The company appears to be experiencing some uncertainty in its strategic direction. H&S has been reviewing its strategic options, but recently announced that it was no longer considering a possible sale of the company. The staffing services provider is also searching for a new CEO to replace Kevin Kelly, who stepped down in July and will be replaced on an interim basis by Jory Marino. Mr. Marino had been running the company’s operations in the Americas.
Overall, HSII shares are likely to have the most appeal with patient investors seeking healthy total returns for the 3 to 5 years ahead. The stock’s current valuation (the P/E multiple exceeds 30) partly discounts the profit recovery we envision to 2016-2018, but long-term appreciation potential still exceeds the Value Line median by a comfortable margin. Too, the dividend provides a yield of nearly 3%, which should help to boost returns, though an elevated payout ratio means further increases are unlikely until the earnings recovery gains more traction. Meanwhile, this equity’s risk profile is about Average, as reflected in its Safety rank of 3. Granted, the recent activity at the corporate level creates some uncertainty surrounding H&S’s long-term direction, but it also adds some speculative flavor here, in our view, even with a sale of the company now seemingly off the table.
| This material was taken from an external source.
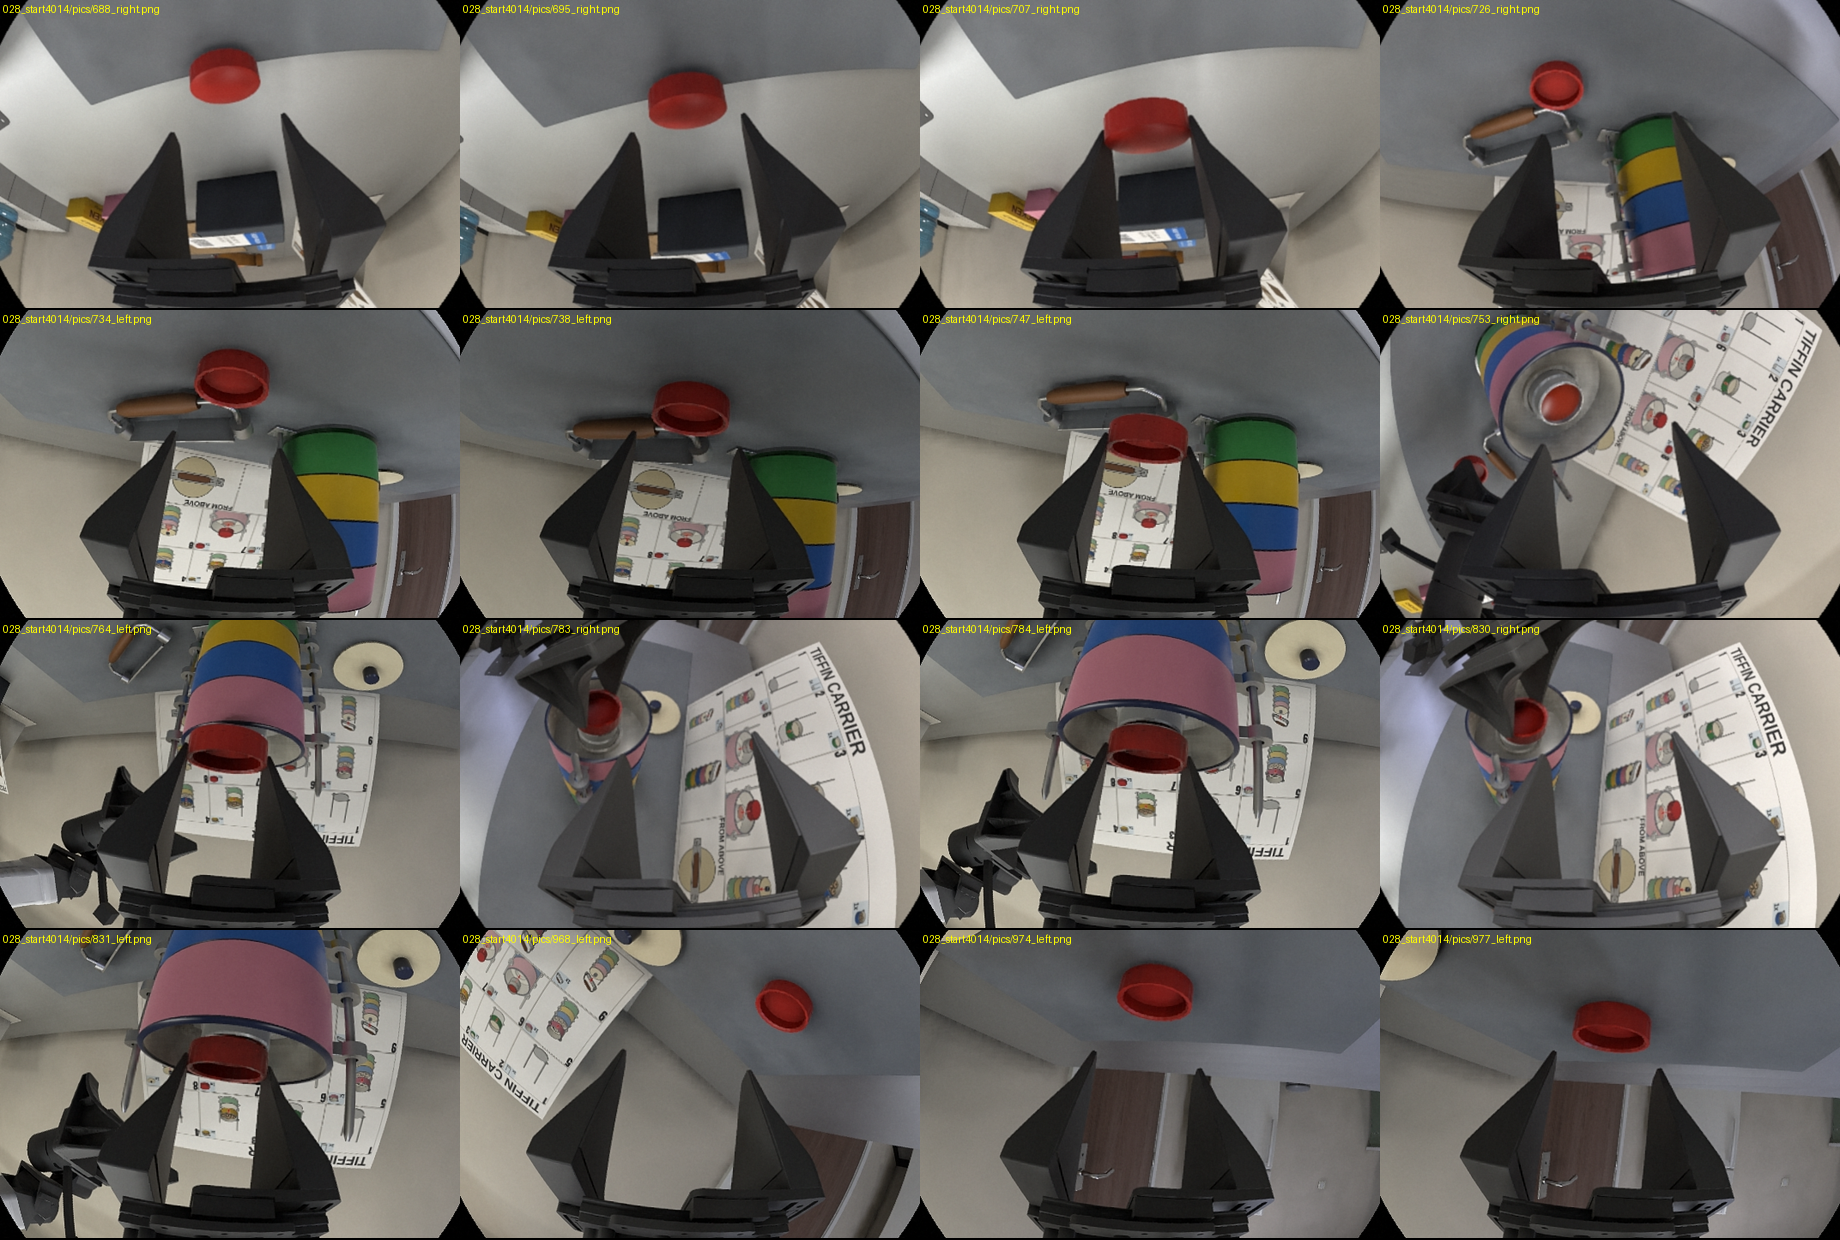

Shares of Korn/Ferry International, one of Heidrick & Struggles biggest rivals, also appear to be worthy of closer inspection. The Los Angeles-based company bills itself as a global provider of talent management solutions aimed at helping clients to attract and retain talent. It serves some of the world’s largest public and private companies, as well as governments and non-profit agencies.
Compared to H&S, the company’s operating results have held up relatively well in recent years. Lately, Korn/Ferry has been benefiting from reorganization and integration activities, and we expect these efforts to bear more fruit in the quarters ahead. For fiscal 2013, which ends April 30, 2014, earnings are on track to reach $1.35 a share, up 23% from last year and just 8% shy of the 2007 peak of $1.46.
Meanwhile, the company finances are in good order, with no debt and more than $150 million in cash on the balance sheet. This, combined with a healthy stream of free cash flow, should provide Korn/Ferry with flexibility as it pursues ways to improve shareholder value. Acquisitions have been part of management’s growth strategy, and we expect more deals in the future. Meanwhile, KF doesn’t currently pay a dividend, but it has been utilizing share repurchases to return some cash to shareholders.
Like HSII stock, Korn/Ferry shares offer good price-appreciation potential for the 3 to 5 years ahead. The aforementioned lack of a dividend will limit this equity’s appeal with income-oriented investors. Still, while the company’s earnings recovery appears to be much further along than is the case at H&S, we still see room for improvement, with annual share net likely reaching $1.80 by 2016-2018. International operations, in particular, have good growth prospects. Meanwhile, KFY stock carries a rank of 3 for Safety, indicating an Average level of investment risk.
At the time of this article’s writing, the author did not have positions in any of the companies mentioned.